The most common vision problem affecting young children is amblyopia, which affects 3% of children under the age of eight. It occurs when the brain sends signals to one eye, and allows neural pathways to develop in connection to that eye, but not to the other eye. The condition is very treatable, but effective treatment relies on early detection, and children are not always able to communicate to their parents that they are experiencing vision difficulty.
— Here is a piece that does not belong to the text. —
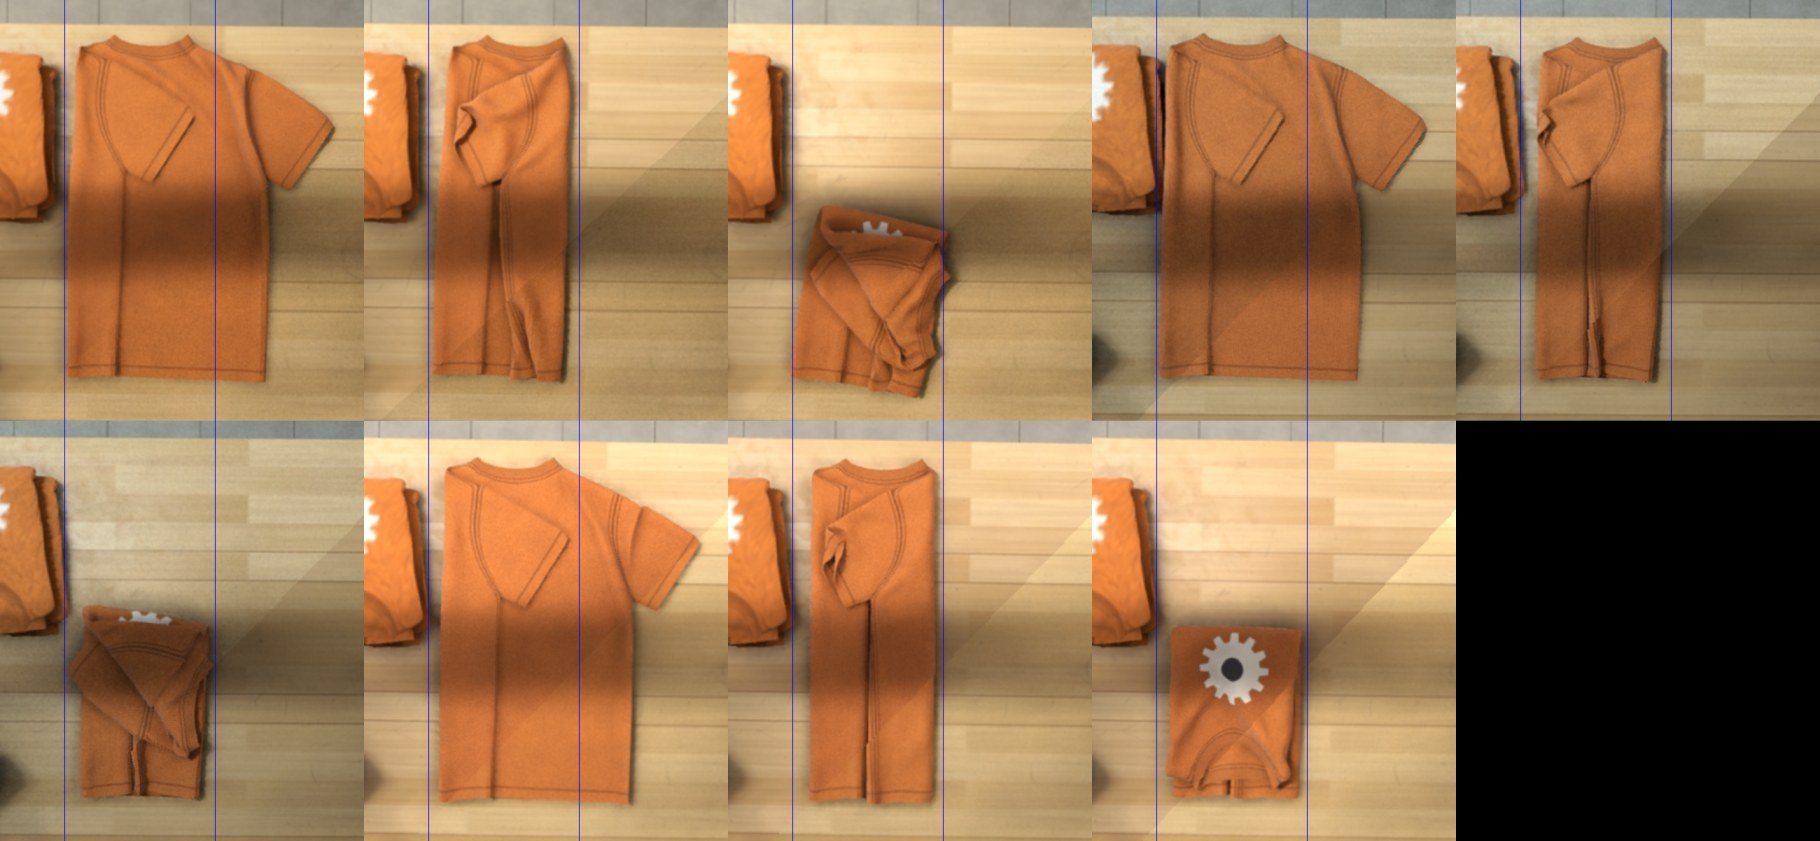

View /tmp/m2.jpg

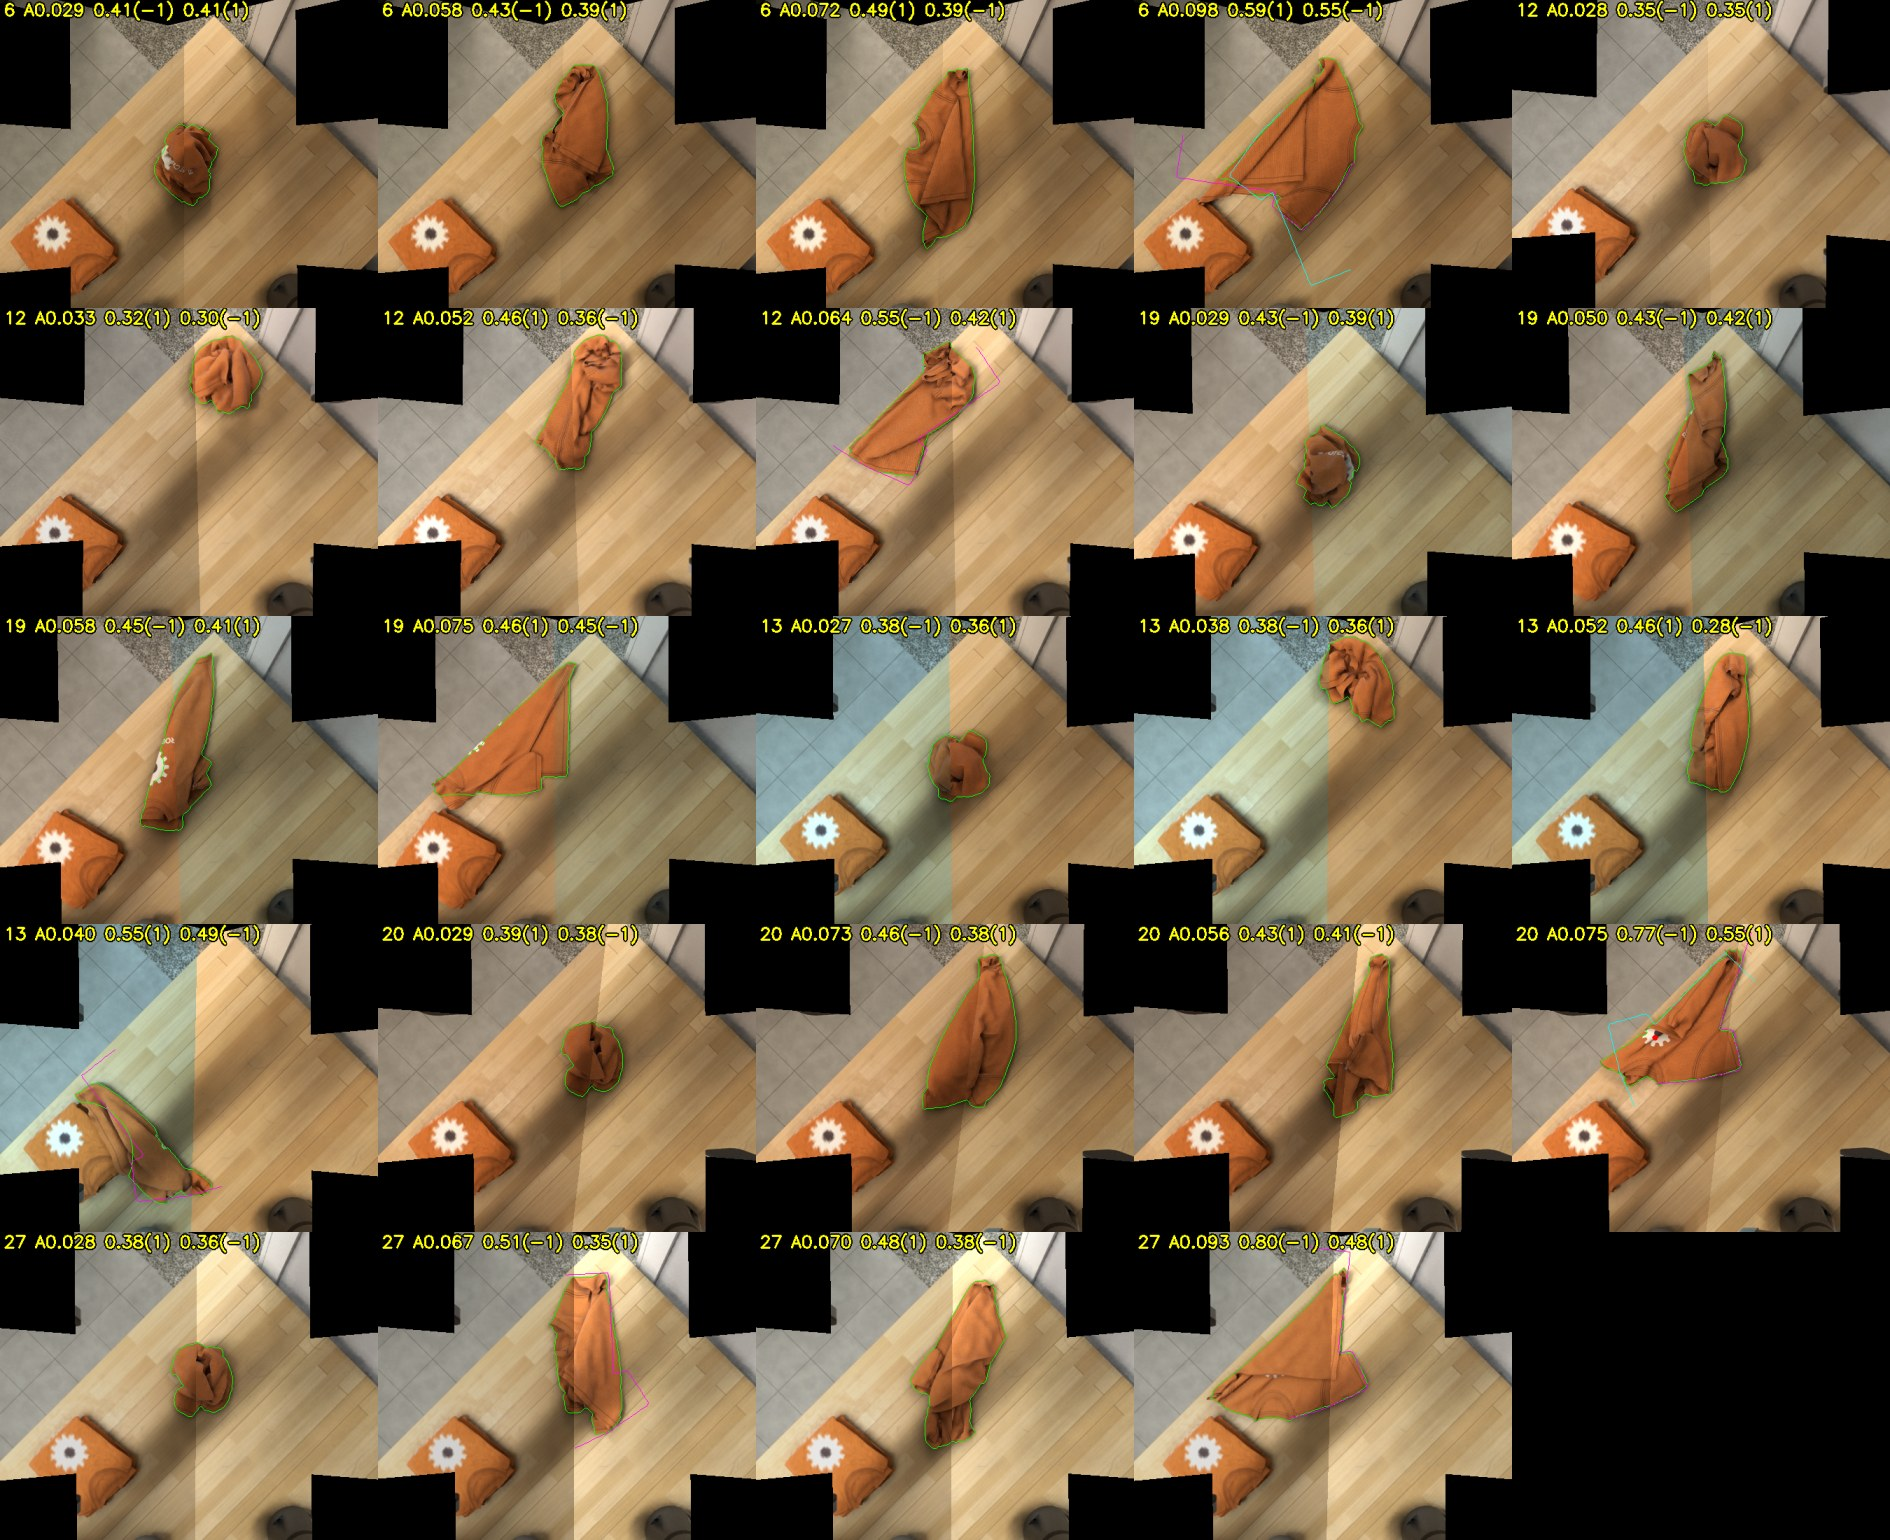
The three kinds of amblyopia include refractive, strabismic, and deprivation. Refractive amblyopia occurs when one eye is affected by moderate to severe astigmatism, nearsightedness, or farsightedness, while the other eye maintains relatively normal vision. The brain begins to favor the stronger eye, and neural pathways between the brain and the weaker eye begin to diminish, meaning that the child’s brain trains itself to only use the stronger eye. Vision in the weaker eye may not develop in this case. Strabismic amblyopia occurs when the child’s eyes are not aligned normally, and one eye crosses either inward or outward. And deprivation amblyopia develops when there is a presence of cataracts in one or both eyes which are present at birth or shortly after birth as a result of childhood diseases, trauma, or steroid usage.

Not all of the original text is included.